I've also got some other news but I think I'll wait for more confirmation before I reveal it. Its also the reason why I havent been blogging as much lately. You'll have to wait a bit longer for that one. Maybe next week or the week after...

Monday, July 16, 2007

I just stumbled across my blog again! I'd almost forgotten I had one! NO, only kidding. I just havent been on the net as much recently. Dont know why as I've apparently got more time on my hands from not working evenings. Strange, but the time just flies by when you spend it with family instead of at work where it drags and drags.

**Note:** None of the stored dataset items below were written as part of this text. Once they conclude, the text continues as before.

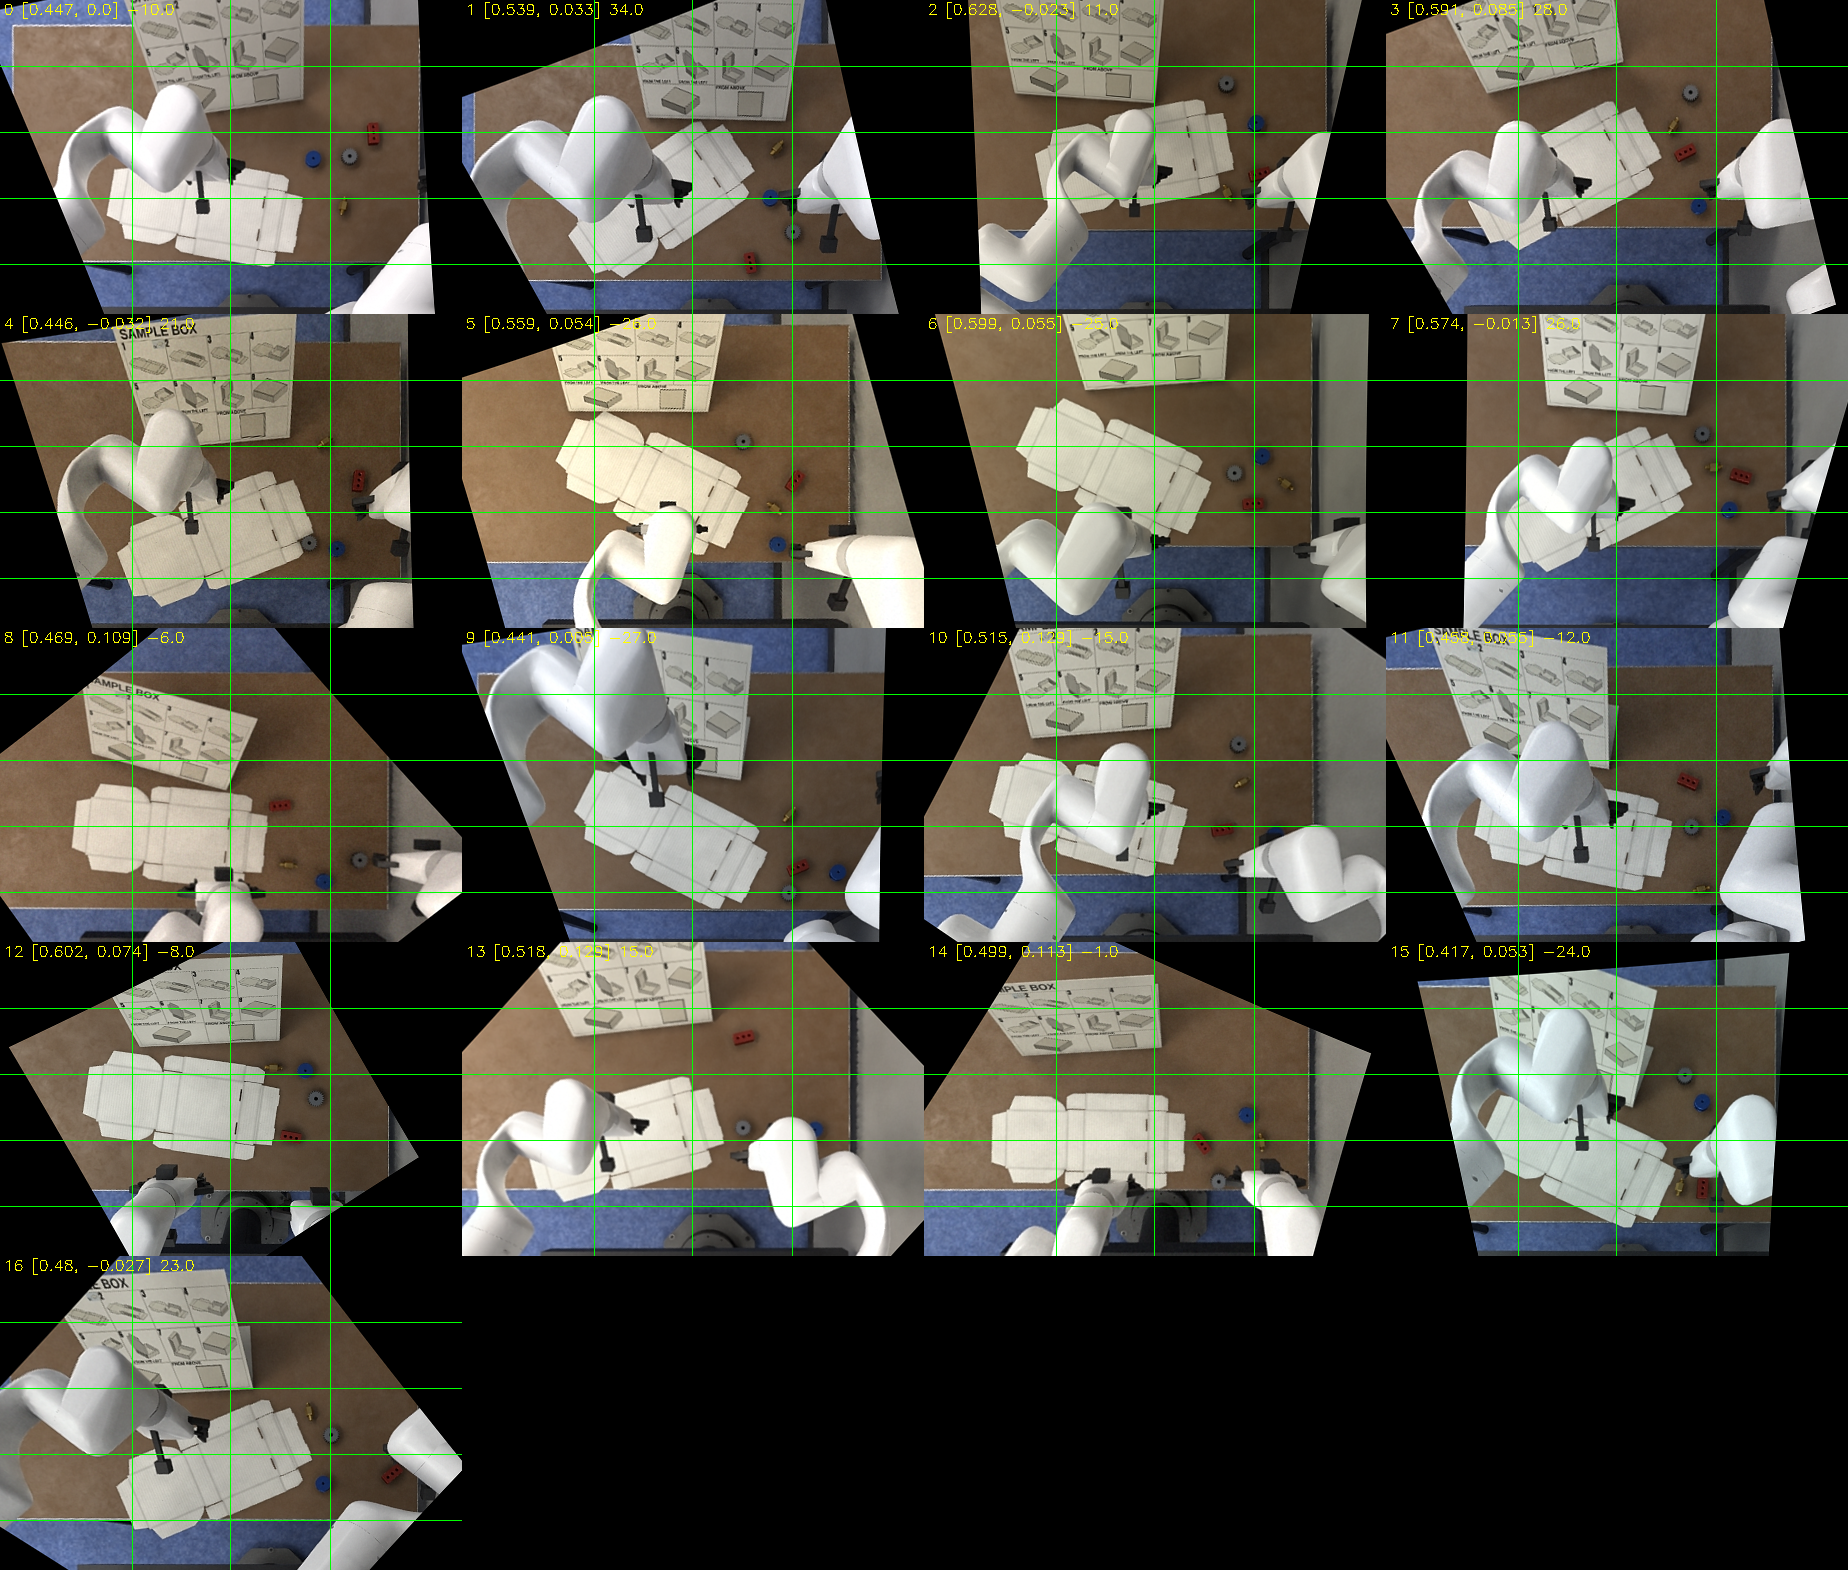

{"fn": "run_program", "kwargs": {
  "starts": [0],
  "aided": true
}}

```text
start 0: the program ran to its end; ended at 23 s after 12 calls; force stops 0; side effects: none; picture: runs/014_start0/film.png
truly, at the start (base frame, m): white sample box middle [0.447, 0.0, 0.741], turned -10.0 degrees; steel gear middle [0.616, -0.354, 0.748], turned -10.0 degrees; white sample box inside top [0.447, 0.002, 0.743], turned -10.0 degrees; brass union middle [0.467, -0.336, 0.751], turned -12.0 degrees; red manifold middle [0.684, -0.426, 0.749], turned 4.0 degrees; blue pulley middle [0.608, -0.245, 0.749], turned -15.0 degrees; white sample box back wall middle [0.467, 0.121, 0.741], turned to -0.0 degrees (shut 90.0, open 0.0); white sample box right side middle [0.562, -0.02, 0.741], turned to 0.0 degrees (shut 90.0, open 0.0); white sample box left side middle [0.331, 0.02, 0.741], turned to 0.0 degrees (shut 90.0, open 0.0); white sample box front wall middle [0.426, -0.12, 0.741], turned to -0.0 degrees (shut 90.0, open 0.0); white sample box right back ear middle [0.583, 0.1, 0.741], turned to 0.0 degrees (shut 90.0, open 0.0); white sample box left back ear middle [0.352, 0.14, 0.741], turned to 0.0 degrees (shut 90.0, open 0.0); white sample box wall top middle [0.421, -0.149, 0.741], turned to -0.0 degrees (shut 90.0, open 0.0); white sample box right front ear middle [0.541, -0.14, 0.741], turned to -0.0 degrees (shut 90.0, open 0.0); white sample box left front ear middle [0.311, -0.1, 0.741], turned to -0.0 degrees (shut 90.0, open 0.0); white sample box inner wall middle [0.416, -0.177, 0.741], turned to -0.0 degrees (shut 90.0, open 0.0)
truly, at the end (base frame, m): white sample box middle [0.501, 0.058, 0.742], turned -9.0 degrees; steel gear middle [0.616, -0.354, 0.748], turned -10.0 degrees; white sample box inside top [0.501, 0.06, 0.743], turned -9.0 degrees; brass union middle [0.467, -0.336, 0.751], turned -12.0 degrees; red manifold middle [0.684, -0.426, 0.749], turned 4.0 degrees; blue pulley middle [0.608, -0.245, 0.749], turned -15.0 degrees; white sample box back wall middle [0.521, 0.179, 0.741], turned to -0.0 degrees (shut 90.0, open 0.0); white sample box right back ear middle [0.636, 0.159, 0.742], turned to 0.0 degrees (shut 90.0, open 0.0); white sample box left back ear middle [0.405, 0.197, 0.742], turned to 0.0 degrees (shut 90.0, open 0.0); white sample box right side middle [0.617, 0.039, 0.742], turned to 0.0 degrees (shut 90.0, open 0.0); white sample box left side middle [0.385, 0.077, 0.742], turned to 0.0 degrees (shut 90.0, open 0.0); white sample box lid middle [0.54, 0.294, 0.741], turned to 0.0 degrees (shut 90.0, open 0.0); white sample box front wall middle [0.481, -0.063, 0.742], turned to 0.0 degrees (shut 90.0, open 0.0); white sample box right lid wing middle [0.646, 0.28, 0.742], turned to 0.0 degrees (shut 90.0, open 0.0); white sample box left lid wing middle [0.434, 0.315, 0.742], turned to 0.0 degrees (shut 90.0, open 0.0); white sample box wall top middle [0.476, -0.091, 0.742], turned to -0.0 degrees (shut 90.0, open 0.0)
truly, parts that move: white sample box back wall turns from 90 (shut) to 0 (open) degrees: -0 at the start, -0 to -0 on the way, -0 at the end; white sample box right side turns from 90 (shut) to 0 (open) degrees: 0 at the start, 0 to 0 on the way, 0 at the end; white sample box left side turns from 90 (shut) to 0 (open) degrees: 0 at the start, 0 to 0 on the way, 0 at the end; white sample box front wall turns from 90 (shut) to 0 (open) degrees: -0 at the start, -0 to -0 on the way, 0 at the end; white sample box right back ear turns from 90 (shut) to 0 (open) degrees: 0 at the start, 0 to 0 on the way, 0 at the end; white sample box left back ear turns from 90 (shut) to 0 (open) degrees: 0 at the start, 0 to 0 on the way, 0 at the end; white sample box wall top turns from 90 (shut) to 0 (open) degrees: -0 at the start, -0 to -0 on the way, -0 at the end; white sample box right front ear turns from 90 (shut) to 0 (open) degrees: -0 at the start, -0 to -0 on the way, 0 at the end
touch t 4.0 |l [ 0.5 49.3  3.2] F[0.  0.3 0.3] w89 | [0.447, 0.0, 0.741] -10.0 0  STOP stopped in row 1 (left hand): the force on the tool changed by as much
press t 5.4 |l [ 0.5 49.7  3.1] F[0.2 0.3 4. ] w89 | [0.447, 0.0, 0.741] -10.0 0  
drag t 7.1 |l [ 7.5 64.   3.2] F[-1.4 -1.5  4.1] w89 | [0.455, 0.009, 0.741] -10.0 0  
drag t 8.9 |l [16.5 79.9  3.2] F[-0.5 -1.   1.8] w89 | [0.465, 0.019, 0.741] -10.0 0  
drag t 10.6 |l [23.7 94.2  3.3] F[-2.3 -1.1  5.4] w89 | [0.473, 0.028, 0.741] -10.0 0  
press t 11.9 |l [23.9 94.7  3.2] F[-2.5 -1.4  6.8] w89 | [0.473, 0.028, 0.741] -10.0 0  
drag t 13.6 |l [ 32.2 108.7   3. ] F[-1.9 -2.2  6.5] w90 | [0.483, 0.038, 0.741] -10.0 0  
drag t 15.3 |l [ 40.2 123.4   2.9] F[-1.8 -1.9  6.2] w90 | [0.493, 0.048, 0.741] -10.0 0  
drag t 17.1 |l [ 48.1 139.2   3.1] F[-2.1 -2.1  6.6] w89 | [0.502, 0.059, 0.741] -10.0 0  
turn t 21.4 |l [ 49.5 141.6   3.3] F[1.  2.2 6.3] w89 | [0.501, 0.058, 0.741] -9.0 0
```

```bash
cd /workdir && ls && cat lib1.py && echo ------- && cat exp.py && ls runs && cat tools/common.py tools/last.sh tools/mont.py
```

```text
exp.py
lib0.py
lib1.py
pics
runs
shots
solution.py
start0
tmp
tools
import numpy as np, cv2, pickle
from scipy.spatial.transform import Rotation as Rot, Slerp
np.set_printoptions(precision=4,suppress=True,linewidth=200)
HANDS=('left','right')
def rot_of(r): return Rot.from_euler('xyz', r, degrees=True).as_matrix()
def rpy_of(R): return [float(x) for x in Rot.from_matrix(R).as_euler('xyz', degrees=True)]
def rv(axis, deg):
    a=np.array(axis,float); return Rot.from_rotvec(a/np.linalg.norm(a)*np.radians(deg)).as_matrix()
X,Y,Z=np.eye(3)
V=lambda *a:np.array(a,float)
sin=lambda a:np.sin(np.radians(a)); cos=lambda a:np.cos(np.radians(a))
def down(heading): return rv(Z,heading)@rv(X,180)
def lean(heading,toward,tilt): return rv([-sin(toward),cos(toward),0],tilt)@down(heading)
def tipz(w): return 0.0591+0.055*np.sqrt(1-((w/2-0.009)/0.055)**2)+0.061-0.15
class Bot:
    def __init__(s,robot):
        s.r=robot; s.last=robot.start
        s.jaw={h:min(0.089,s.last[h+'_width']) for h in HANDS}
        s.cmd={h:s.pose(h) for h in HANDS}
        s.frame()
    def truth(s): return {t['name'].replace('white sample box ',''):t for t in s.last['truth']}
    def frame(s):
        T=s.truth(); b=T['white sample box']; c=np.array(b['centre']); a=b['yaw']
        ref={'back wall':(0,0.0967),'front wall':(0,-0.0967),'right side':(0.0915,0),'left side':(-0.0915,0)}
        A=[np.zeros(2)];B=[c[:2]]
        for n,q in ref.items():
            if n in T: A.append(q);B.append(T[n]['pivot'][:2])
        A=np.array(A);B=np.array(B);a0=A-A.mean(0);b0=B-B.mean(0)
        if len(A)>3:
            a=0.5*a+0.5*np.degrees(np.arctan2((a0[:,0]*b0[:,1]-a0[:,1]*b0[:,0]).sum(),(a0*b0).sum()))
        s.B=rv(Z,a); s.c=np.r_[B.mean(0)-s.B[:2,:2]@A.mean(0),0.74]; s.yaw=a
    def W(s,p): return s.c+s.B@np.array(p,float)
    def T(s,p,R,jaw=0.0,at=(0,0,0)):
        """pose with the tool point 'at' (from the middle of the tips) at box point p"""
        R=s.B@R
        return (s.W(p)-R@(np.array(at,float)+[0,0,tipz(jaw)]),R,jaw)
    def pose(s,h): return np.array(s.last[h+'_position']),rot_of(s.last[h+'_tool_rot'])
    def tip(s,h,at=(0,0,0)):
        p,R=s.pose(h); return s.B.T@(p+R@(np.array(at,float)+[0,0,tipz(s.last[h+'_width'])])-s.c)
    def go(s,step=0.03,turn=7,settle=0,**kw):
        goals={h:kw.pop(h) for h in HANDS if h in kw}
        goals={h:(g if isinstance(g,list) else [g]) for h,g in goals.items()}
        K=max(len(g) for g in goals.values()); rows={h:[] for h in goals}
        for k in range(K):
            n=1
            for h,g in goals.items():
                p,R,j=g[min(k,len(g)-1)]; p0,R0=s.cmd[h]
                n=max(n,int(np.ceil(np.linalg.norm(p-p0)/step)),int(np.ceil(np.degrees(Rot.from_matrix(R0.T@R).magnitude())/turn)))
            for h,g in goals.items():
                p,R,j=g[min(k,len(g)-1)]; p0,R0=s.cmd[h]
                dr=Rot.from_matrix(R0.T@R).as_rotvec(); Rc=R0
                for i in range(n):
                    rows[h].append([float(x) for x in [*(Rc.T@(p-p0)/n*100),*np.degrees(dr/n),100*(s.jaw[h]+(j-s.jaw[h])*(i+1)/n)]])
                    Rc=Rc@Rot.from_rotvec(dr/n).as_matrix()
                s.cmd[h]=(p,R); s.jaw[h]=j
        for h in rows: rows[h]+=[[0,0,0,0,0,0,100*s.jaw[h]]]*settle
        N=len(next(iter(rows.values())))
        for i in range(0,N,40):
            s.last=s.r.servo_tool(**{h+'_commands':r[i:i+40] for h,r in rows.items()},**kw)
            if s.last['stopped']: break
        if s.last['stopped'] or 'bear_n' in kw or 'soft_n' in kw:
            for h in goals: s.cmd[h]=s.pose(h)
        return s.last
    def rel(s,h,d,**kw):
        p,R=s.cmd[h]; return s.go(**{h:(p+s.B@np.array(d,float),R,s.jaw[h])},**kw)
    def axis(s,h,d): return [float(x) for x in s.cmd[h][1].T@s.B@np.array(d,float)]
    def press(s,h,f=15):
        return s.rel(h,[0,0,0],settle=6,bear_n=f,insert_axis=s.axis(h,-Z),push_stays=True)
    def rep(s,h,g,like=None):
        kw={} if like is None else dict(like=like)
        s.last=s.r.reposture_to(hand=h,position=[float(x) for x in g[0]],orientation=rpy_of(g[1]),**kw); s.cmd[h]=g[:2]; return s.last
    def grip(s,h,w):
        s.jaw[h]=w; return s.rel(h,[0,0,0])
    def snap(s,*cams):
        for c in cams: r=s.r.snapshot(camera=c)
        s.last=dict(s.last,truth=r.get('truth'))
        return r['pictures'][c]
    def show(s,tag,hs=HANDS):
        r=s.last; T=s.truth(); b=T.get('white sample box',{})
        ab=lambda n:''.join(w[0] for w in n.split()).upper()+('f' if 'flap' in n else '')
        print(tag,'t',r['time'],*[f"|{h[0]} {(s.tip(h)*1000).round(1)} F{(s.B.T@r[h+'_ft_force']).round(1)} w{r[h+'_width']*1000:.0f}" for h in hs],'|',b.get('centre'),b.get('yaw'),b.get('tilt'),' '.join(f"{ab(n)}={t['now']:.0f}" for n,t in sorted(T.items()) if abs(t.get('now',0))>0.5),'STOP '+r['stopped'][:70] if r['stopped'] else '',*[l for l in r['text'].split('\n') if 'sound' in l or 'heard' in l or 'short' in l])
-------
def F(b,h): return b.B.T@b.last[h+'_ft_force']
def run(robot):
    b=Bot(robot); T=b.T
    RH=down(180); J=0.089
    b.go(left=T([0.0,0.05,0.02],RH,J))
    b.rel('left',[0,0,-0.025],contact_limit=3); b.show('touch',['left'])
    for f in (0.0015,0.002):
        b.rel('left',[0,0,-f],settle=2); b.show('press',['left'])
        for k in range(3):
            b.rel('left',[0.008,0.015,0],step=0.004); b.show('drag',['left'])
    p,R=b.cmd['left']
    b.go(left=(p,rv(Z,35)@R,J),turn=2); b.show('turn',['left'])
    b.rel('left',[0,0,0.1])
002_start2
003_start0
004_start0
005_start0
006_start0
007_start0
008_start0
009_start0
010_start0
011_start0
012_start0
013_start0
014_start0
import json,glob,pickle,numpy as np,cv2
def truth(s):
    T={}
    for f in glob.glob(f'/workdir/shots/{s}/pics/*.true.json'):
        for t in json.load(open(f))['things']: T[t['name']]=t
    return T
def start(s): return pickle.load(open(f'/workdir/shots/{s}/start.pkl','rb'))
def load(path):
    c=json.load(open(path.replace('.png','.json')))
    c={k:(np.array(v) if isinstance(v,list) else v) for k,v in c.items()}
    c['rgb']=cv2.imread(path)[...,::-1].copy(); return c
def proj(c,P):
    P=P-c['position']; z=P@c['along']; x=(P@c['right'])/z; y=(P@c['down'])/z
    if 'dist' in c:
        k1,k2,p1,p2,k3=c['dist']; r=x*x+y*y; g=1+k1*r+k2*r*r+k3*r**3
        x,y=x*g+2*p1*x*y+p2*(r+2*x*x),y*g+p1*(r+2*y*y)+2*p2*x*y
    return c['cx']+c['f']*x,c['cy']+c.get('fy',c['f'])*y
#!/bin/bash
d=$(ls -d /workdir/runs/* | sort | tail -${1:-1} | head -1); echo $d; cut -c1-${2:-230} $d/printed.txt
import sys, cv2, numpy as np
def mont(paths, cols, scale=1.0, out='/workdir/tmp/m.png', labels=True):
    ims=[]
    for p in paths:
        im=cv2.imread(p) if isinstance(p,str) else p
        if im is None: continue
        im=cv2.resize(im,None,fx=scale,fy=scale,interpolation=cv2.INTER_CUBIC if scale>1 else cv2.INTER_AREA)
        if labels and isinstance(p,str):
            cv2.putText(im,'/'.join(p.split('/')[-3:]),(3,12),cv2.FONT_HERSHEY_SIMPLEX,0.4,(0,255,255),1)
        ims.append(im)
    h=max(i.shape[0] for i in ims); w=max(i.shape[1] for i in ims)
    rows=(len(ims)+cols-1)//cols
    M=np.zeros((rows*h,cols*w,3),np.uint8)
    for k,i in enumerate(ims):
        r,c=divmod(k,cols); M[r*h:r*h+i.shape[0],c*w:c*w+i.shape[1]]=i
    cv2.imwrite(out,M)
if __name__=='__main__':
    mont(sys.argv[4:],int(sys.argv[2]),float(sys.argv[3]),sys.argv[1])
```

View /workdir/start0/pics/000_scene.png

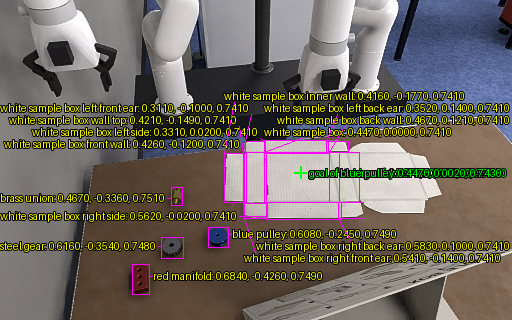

Anyway, just got home from the gym where I did Body Attack and upper body weights. I've just had some natural yoghurt and an apple and I'm thinking of what to make for tonight's dinner. Something different I think....usually its just the same meals over and over again.

I forgot to mention I've been looking for a part-time job to do during the day maybe a couple days a week. Went to an interview on Friday so hopefully something good comes of that. I'm a bit limited as I still work at my brother's and train a client a couple sessions a week at home. That's the best, I put my dinner on to cook, she comes over, I train her in my garage gym and she leaves and my dinner is cooked!! No travel, no worrying about babysitters, nothing!! Yay, I love it. A couple other (ex-studio) people wanted to train here too but I had to limit it as I still have other work to do and they can only come at night. Kristin is really good. She knows that she has to stay inside during that time and not bother Mummy. I put on Nick Jnr and she does her own thing - she's great.

The other day, she was reciting the planets for me (I was actually quite surprised as I didnt know they taught that stuff at Kinder) and she starts "Mars, Earth, Jupiter, Uranus, Africa" I burst into uncontrollable laughter and almost had tears running down my face when she looked at me all proud. Ahh, kids!